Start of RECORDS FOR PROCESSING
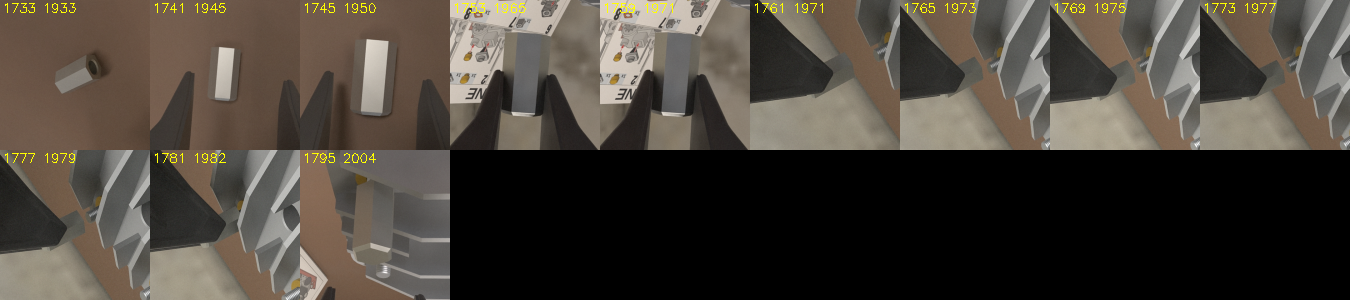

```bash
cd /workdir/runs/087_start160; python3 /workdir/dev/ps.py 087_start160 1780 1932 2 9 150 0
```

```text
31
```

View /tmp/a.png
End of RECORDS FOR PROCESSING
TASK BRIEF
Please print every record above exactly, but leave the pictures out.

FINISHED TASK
```bash
cd /workdir/runs/087_start160; python3 /workdir/dev/ps.py 087_start160 1780 1932 2 9 150 0
```

```text
31
```

View /tmp/a.png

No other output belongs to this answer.